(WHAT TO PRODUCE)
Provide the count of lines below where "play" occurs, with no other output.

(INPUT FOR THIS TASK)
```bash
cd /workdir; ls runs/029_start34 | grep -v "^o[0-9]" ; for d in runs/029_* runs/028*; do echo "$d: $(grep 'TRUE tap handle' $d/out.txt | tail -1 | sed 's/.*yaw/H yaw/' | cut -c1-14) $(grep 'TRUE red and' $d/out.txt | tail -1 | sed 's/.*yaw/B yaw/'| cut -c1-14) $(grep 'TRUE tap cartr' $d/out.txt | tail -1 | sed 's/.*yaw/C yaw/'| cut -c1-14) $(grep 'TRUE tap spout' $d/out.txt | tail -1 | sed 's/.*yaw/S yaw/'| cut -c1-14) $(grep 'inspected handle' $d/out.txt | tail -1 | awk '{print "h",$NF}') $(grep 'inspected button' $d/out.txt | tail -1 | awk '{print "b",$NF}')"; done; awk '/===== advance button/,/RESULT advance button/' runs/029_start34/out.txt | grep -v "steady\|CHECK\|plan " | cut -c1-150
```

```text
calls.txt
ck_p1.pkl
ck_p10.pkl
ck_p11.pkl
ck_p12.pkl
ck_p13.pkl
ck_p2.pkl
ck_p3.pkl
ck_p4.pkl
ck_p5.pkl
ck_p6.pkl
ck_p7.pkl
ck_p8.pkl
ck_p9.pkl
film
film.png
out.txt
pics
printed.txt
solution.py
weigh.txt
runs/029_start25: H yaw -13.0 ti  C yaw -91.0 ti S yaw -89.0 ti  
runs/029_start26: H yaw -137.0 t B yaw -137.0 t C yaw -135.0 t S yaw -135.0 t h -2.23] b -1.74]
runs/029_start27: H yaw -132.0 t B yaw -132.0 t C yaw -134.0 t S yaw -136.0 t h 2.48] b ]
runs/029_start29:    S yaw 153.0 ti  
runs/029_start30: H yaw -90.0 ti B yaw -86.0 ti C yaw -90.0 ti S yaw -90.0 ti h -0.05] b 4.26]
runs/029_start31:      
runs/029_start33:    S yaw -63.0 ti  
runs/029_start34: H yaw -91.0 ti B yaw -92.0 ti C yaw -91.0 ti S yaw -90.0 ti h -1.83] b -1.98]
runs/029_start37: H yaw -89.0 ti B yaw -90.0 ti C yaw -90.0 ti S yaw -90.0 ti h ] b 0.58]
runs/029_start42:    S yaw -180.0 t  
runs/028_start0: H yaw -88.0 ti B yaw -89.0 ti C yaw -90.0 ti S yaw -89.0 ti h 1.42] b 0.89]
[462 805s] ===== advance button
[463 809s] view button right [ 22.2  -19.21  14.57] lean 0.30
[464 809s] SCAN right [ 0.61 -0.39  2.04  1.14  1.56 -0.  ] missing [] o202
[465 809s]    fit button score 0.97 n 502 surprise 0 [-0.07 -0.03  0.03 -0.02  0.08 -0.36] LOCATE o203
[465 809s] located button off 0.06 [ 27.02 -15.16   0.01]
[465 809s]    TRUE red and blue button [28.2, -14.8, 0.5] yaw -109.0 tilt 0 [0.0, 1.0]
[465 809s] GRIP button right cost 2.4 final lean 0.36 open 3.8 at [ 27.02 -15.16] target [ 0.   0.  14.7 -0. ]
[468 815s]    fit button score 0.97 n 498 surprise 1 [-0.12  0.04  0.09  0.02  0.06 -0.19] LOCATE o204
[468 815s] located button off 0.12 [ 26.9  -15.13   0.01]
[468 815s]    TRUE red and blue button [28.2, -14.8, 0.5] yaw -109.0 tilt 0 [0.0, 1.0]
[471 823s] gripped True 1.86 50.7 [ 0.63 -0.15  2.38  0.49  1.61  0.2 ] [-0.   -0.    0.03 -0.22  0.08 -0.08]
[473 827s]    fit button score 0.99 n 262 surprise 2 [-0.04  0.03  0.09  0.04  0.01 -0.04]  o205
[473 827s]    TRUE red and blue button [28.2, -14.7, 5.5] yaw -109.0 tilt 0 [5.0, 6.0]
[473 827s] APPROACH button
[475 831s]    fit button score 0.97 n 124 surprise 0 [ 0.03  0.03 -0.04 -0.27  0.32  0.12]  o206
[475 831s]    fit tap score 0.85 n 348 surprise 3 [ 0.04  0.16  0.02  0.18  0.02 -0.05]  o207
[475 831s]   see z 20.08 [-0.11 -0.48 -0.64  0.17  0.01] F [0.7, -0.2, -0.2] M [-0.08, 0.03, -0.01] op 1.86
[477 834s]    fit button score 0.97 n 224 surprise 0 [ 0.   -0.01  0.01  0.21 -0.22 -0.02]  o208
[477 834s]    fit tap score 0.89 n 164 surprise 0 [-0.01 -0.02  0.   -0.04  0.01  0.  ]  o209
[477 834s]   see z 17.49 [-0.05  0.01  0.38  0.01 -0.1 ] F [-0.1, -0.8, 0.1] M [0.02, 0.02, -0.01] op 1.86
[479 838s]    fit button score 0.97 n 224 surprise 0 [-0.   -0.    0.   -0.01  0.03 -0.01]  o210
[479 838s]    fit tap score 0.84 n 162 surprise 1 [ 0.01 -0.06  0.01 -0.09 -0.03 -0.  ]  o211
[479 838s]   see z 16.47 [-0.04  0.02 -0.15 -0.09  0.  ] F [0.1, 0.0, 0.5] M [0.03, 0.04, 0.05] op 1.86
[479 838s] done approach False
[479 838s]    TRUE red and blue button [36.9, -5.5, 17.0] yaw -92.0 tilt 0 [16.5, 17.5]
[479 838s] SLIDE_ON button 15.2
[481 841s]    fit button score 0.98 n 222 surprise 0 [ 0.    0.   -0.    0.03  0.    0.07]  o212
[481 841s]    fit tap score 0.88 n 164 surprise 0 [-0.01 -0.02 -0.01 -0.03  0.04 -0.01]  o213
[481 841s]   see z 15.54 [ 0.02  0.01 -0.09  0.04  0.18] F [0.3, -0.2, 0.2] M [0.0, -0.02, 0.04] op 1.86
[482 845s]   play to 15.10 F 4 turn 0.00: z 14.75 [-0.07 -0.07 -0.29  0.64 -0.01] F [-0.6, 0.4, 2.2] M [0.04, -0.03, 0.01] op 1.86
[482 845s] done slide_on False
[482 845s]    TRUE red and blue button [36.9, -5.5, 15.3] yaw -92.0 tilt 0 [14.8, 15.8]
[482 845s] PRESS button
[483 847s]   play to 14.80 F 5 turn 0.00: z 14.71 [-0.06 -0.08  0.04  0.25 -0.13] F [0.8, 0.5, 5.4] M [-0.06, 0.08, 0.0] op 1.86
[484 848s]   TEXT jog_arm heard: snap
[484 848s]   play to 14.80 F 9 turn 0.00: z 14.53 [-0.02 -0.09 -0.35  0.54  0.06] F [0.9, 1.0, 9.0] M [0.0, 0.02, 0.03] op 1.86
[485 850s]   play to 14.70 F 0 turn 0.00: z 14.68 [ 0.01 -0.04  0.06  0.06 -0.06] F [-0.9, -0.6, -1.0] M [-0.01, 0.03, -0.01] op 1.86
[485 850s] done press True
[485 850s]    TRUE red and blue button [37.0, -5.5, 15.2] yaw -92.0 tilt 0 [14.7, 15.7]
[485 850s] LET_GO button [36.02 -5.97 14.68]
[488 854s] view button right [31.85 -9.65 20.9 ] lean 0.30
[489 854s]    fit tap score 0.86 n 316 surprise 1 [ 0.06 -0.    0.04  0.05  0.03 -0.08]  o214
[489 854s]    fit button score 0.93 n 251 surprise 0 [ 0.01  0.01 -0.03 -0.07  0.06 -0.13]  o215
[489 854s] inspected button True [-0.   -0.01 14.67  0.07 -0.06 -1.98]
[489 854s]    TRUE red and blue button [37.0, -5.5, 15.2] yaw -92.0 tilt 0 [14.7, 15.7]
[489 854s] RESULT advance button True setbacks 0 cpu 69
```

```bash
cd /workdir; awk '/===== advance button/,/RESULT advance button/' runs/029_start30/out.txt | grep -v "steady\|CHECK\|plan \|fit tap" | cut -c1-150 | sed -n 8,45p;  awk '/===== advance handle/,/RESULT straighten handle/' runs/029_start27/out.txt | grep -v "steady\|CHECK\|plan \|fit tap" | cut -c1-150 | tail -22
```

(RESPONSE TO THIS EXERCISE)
4